Attention, essai de concentration .....rrrrr....


Non pas possible, je fonds pour les chatons !! J'ai vu le mien ce week-end en plus, alors tu parles...


Bon, seconde lecture, second essai.... rrrrr....



Anouchka 30/06/2010 19:16



Ah oui, difficile de résister aux chatons ! ;)



Tulisquoi 28/06/2010 19:03



je crois l'avoir commencé alors que je venais d'acheter l'hébergement pour le nouveau site... je devais avoir autre chose en tête ;)

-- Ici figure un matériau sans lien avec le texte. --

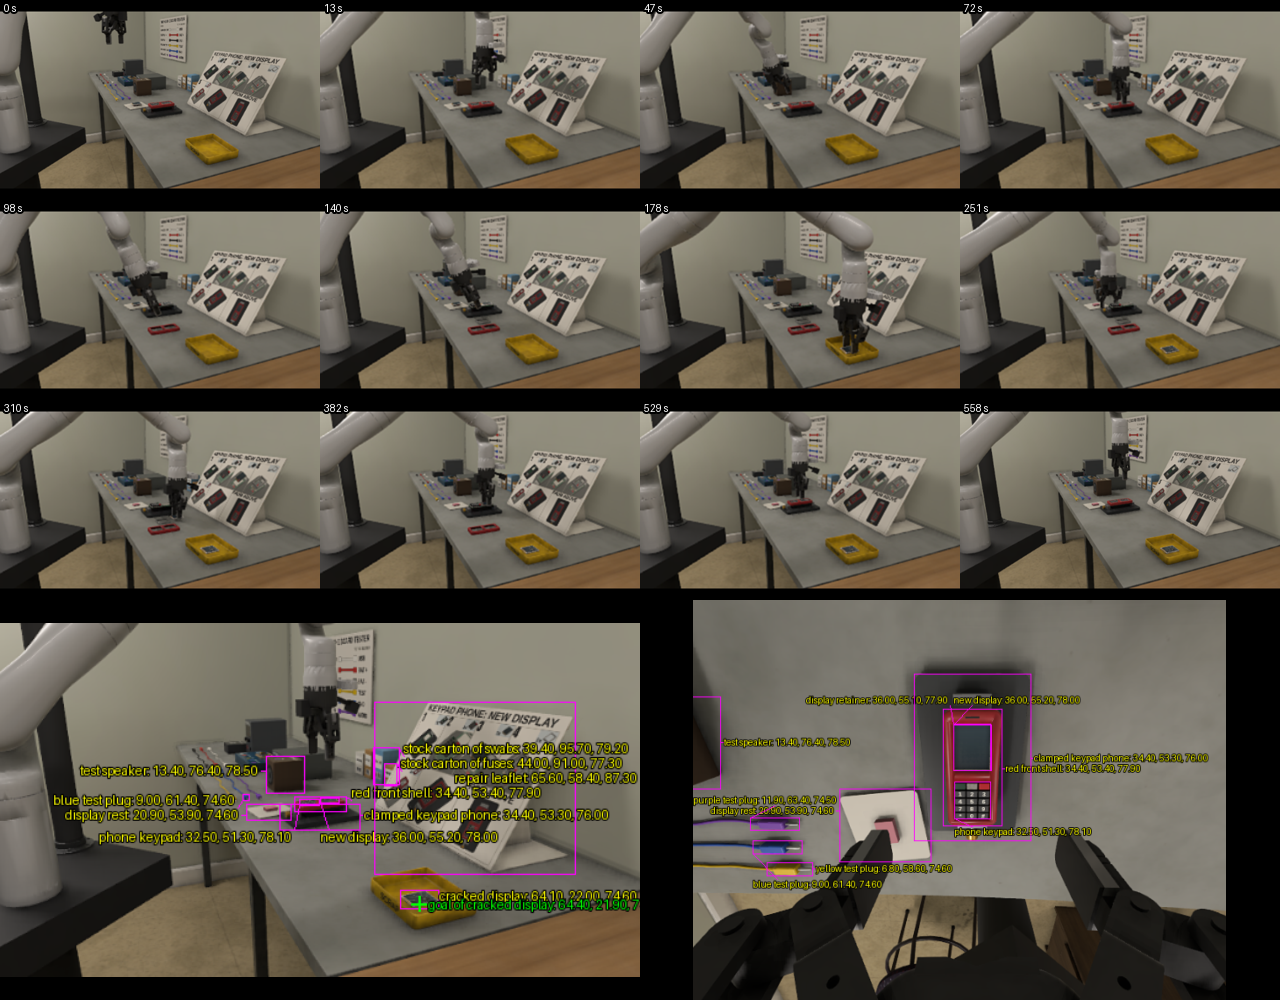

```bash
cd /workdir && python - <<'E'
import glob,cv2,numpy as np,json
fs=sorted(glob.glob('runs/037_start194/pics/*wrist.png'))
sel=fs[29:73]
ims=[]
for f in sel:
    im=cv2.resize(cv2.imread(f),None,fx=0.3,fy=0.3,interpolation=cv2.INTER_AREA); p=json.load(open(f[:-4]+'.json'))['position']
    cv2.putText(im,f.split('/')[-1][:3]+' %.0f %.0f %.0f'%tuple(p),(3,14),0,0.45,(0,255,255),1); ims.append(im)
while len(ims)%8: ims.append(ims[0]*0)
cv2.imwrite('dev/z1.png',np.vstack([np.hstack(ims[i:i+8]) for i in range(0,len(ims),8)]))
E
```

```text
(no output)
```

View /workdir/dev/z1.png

Tulisquoi 28/06/2010 18:38



C'est bien ce que je pensais : je suis passée à côté de ce livre. je ne me rappelle même pas ces histoires... A relire à un autre moment je pense...



Anouchka 28/06/2010 18:46



Oui, peut être que tu ne l'as pas lu au bon moment !



flou 28/06/2010 14:03



toujours rien lu de cet auteur... qui m'interpelle pourtant de plus en plus à chaque critique lue... (les chats ont l'air motivés en plus!)



Anouchka 28/06/2010 14:48



Oui les chatons adorent poser pour des photos ! :)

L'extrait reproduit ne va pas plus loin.